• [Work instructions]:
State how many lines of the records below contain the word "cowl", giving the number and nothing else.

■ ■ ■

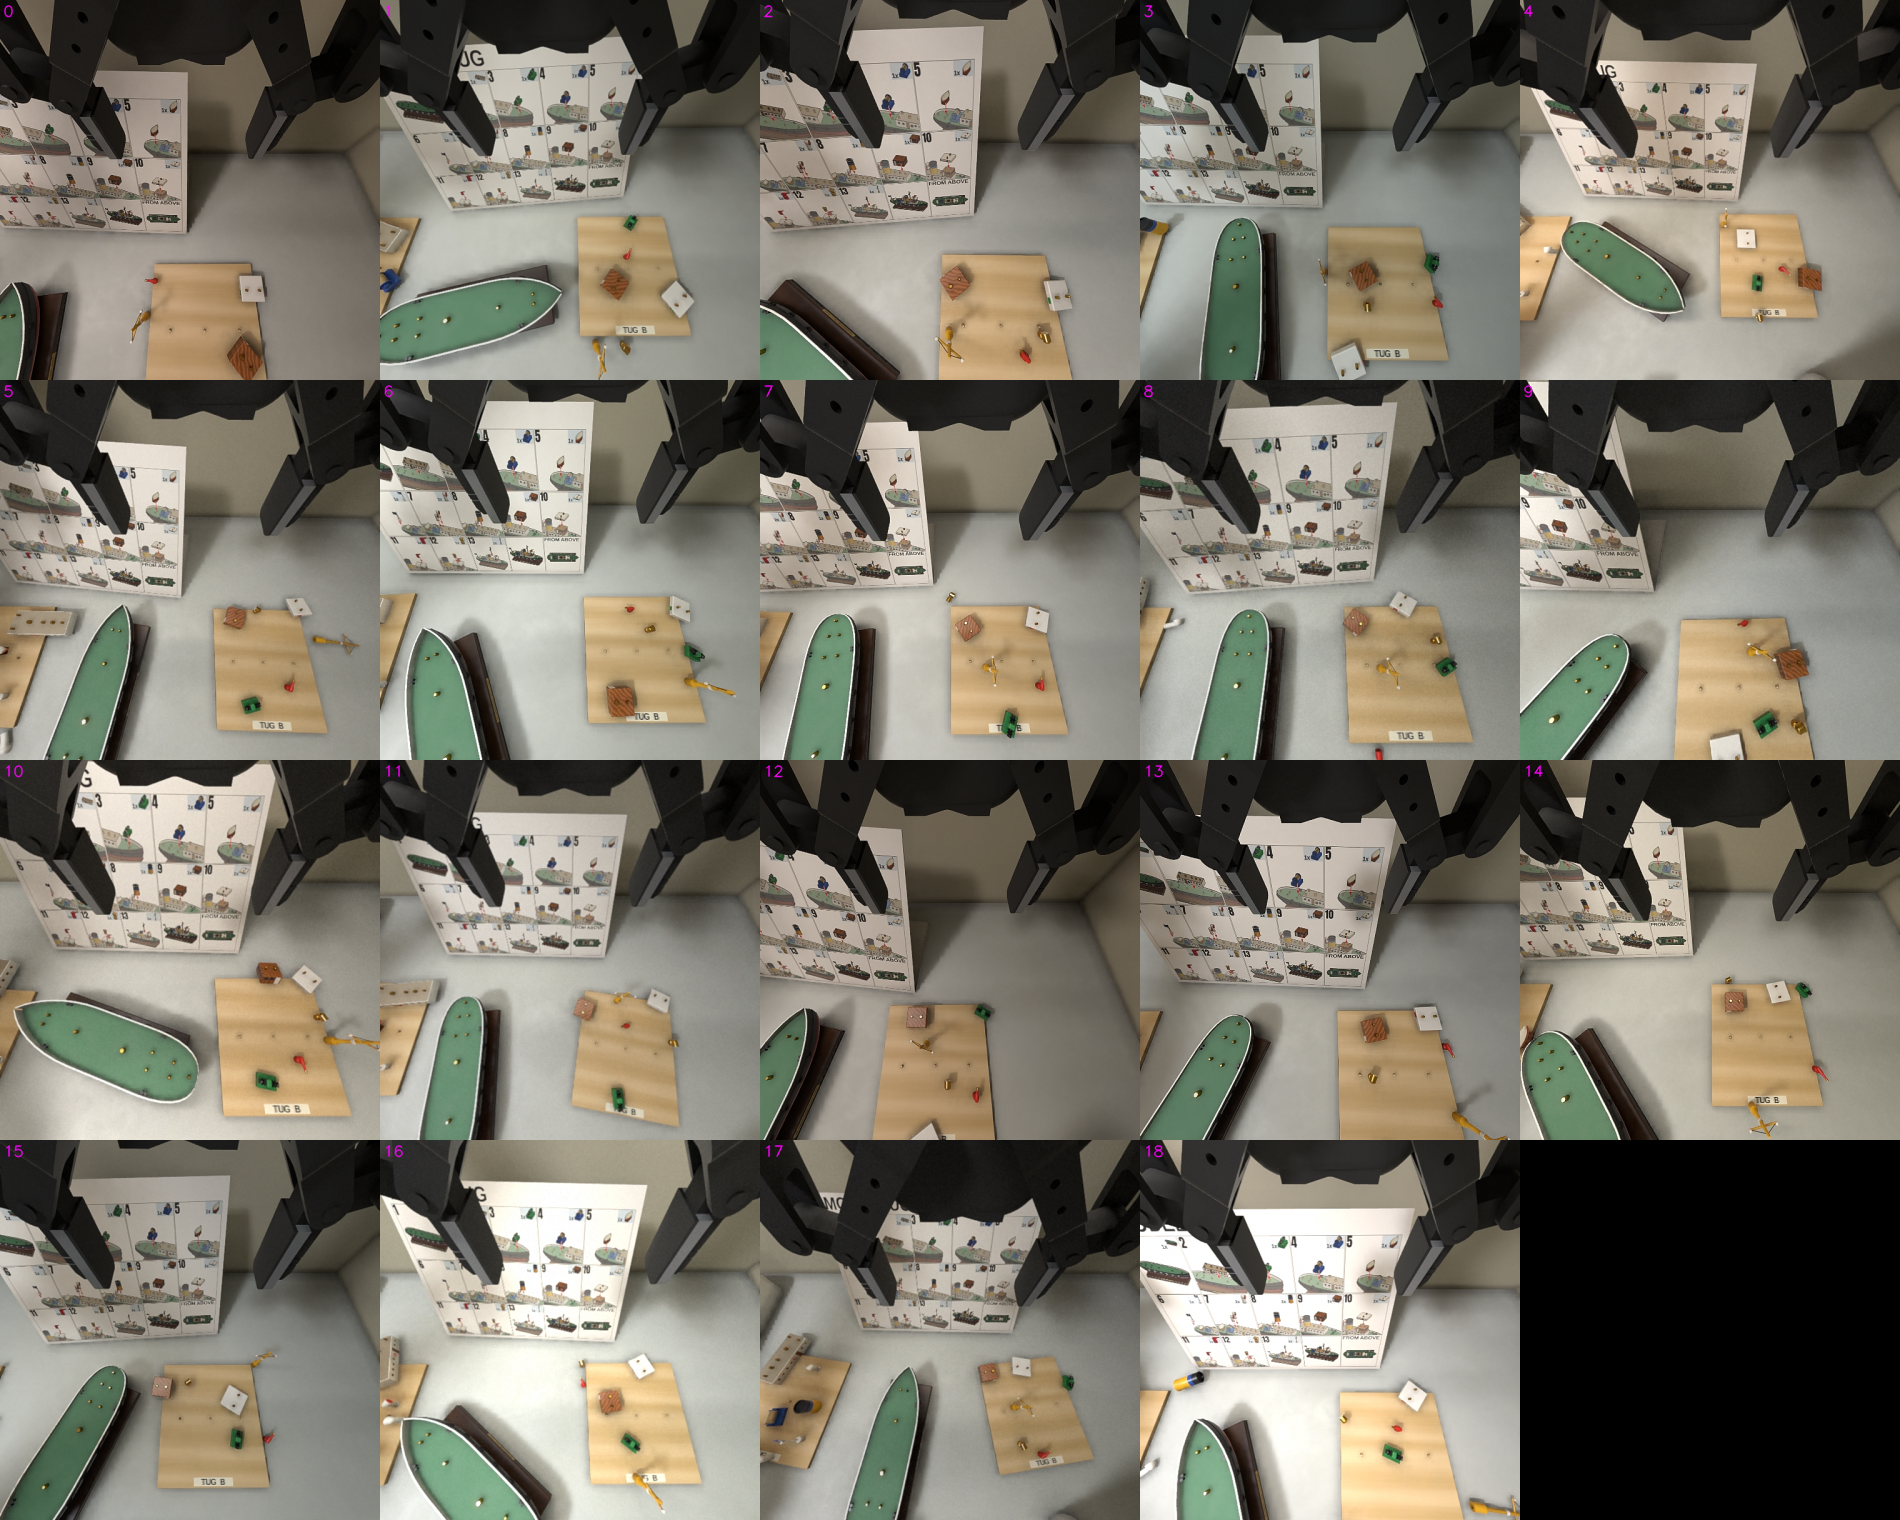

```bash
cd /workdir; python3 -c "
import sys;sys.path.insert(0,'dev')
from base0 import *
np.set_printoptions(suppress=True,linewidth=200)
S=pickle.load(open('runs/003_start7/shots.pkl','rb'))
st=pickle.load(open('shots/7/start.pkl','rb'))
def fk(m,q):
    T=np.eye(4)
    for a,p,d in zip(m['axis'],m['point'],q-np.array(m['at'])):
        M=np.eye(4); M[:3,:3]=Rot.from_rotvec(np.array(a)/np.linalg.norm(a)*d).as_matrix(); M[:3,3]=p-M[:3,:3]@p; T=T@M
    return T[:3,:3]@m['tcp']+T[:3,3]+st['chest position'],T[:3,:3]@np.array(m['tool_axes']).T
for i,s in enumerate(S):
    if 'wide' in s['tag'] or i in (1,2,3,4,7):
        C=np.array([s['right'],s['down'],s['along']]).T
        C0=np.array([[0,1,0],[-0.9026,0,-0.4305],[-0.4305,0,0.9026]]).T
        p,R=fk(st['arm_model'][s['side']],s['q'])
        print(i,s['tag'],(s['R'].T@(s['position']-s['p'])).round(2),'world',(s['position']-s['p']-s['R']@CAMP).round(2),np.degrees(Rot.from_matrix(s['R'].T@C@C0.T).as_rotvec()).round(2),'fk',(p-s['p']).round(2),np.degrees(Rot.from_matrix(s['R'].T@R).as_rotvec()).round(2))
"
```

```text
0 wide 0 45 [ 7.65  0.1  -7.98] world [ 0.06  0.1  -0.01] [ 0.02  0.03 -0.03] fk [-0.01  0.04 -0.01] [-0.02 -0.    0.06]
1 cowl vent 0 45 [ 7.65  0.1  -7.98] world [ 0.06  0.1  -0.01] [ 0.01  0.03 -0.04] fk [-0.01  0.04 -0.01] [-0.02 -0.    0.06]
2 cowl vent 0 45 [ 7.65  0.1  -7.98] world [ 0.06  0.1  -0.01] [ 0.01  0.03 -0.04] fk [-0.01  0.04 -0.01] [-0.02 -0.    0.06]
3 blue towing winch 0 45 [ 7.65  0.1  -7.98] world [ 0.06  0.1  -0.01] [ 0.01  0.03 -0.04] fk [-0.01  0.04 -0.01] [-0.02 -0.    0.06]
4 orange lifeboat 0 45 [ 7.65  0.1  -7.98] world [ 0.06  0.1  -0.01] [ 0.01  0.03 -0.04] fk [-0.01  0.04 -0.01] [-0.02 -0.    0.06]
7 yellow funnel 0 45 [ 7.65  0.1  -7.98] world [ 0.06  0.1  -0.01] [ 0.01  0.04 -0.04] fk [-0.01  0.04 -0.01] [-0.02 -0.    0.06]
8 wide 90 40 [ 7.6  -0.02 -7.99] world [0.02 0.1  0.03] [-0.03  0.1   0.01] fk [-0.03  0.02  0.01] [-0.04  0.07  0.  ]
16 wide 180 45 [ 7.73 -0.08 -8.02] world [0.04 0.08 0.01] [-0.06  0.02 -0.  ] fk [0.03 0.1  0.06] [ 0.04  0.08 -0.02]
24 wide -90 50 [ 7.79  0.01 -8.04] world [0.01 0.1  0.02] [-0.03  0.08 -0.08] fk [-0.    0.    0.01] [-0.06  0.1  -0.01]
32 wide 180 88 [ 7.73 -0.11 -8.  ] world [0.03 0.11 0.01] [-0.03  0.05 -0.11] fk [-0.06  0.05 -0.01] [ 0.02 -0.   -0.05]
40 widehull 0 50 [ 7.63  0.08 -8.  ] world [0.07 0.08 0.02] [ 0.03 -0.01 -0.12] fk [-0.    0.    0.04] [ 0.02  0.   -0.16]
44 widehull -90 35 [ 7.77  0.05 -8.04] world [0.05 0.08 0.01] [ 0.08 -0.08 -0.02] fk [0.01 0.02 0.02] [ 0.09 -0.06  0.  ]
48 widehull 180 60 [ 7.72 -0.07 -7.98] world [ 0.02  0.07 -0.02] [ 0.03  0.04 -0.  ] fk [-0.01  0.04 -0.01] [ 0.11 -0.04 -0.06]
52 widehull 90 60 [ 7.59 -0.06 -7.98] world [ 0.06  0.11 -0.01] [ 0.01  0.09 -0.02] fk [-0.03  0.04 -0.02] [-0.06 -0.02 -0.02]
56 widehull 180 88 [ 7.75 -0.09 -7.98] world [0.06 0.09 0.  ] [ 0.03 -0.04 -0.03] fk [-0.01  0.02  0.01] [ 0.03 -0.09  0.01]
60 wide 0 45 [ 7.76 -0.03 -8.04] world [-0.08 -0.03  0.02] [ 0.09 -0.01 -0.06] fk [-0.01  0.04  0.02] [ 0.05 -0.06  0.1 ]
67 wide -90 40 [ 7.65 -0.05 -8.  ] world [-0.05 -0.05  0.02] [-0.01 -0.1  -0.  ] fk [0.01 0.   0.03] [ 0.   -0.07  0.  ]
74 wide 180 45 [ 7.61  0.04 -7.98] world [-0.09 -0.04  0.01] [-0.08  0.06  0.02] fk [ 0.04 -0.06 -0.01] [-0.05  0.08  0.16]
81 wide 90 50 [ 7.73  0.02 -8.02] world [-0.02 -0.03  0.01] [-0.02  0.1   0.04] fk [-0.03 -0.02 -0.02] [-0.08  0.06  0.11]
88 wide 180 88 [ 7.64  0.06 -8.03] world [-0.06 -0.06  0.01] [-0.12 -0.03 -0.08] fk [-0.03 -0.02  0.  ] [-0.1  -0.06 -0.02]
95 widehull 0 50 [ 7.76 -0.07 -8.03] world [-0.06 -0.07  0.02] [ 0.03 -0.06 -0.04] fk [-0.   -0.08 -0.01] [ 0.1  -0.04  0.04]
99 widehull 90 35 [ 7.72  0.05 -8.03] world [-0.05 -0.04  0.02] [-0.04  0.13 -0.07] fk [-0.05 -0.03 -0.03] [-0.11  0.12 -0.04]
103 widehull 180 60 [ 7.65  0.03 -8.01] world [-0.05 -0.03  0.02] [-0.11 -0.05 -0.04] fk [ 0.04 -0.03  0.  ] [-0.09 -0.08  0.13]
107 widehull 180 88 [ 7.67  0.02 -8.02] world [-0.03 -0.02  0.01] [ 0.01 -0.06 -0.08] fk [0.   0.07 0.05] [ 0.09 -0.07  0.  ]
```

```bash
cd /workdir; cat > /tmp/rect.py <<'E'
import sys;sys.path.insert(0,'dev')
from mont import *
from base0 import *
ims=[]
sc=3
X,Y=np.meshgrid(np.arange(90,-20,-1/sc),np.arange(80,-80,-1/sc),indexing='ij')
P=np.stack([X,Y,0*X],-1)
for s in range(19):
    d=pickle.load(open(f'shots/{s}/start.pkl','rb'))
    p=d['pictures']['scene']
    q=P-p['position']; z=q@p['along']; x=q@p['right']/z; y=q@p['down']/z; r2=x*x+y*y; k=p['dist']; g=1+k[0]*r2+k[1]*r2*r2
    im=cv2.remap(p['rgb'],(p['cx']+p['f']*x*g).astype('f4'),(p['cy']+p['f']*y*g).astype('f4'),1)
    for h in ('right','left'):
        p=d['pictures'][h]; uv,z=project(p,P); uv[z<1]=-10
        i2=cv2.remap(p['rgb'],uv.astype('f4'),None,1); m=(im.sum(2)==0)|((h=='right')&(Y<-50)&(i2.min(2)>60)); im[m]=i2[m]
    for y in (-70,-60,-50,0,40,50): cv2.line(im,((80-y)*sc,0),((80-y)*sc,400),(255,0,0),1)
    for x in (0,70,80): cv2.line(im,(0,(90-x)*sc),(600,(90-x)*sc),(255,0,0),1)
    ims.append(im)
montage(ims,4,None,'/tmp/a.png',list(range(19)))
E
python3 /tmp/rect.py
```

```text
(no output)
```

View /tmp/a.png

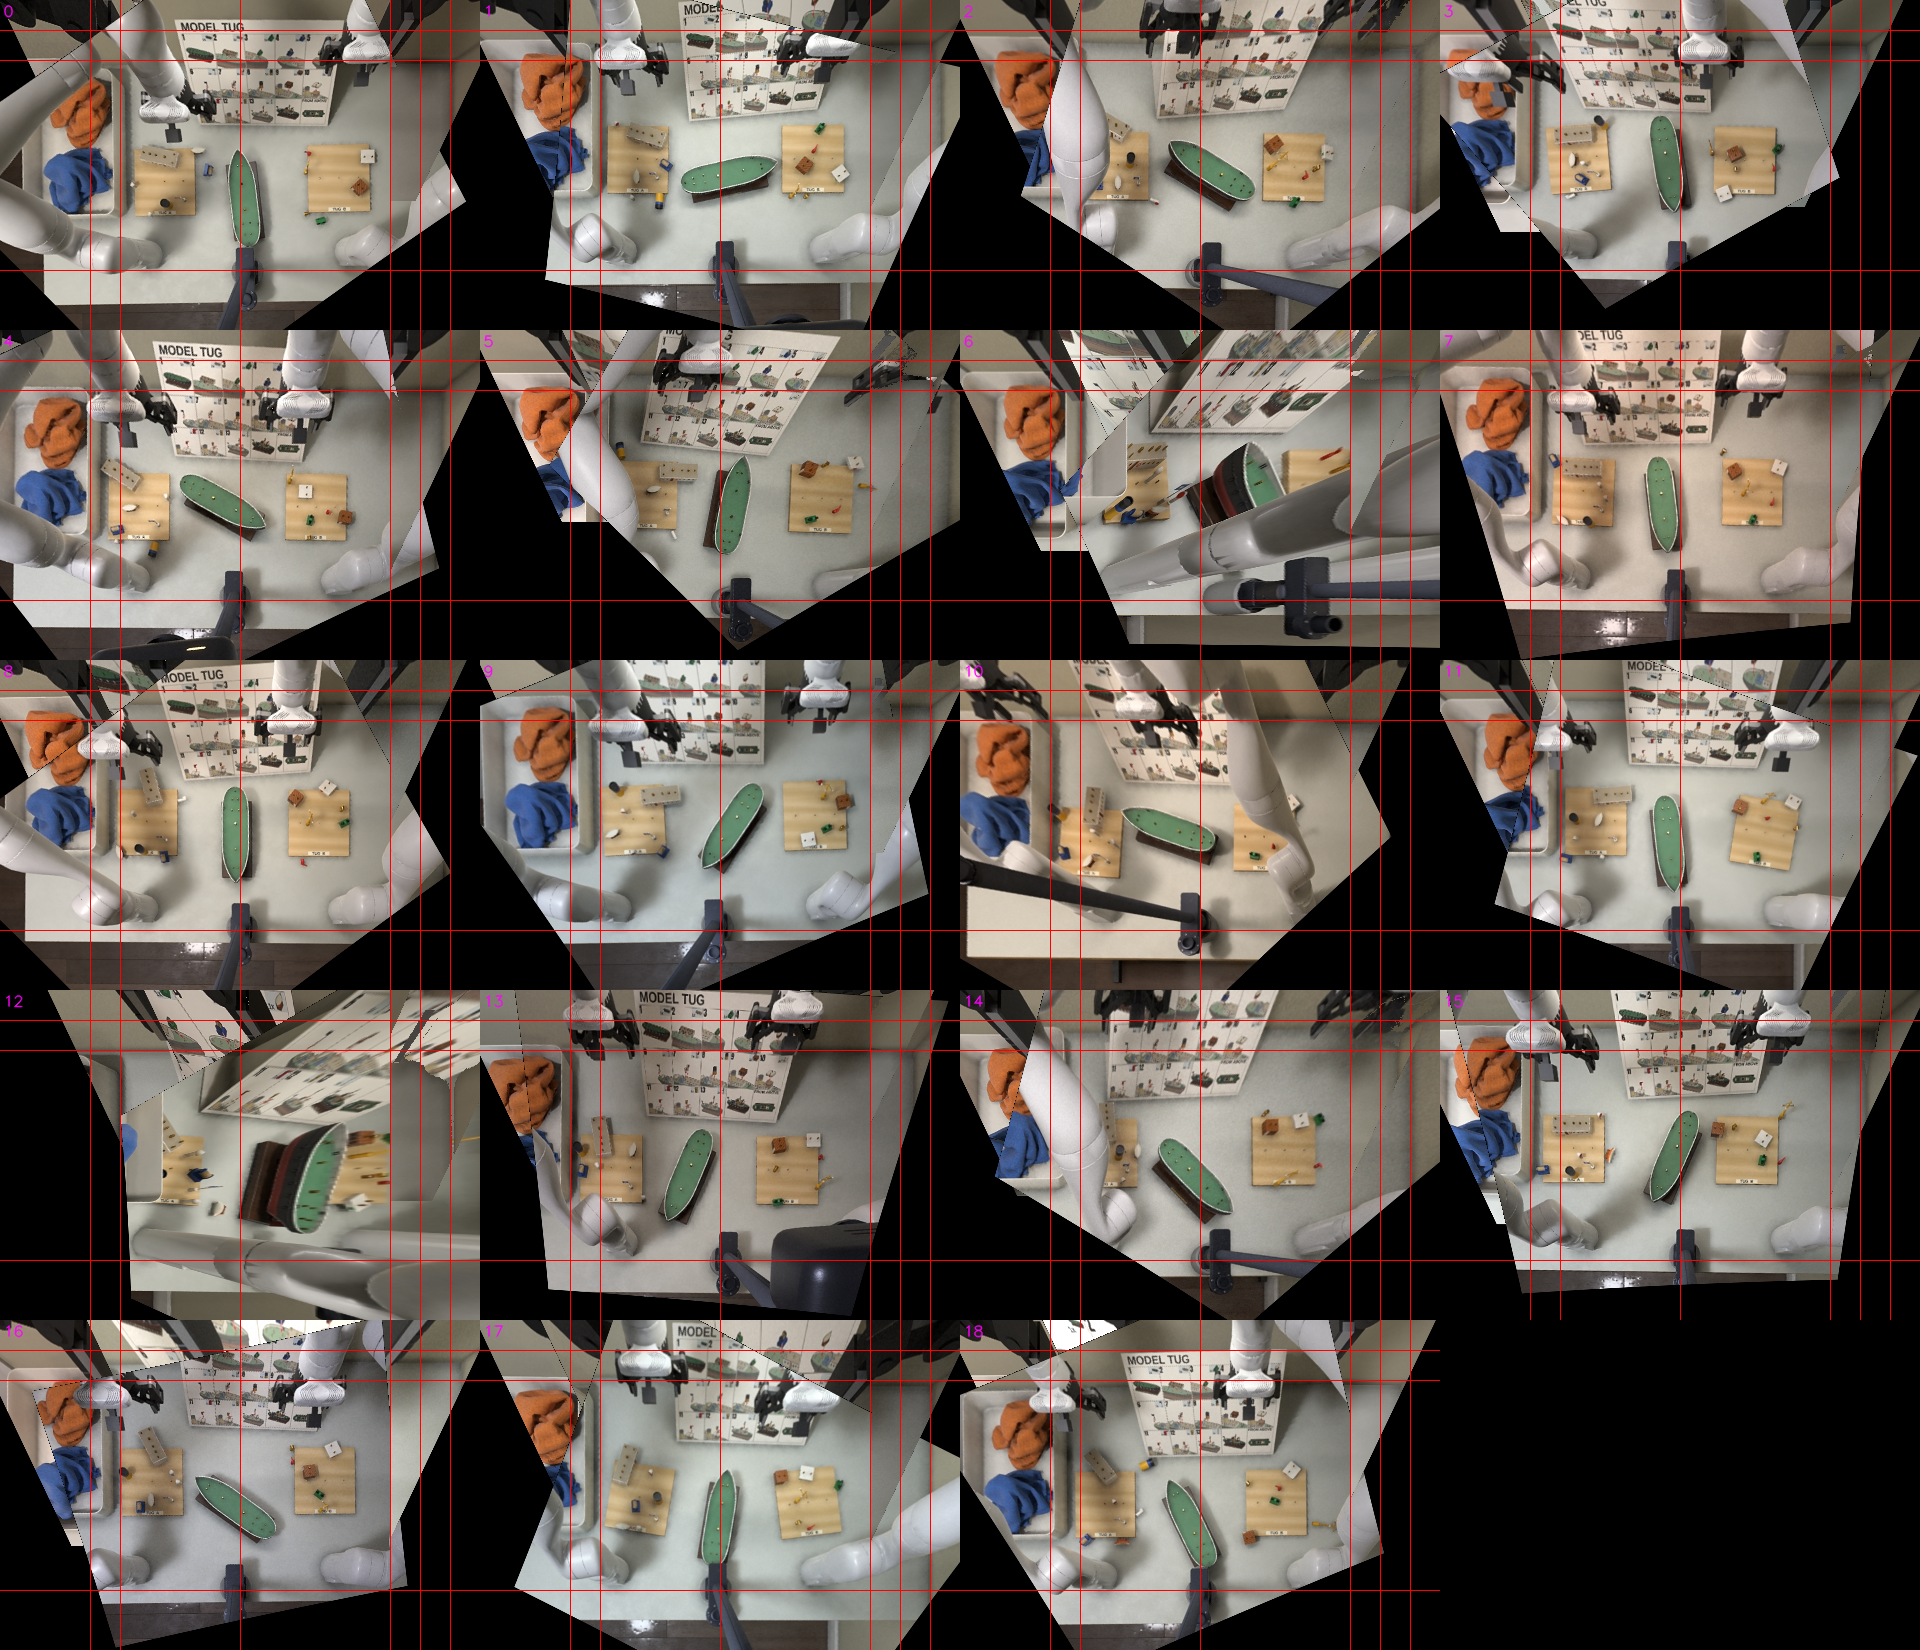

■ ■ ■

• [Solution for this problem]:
2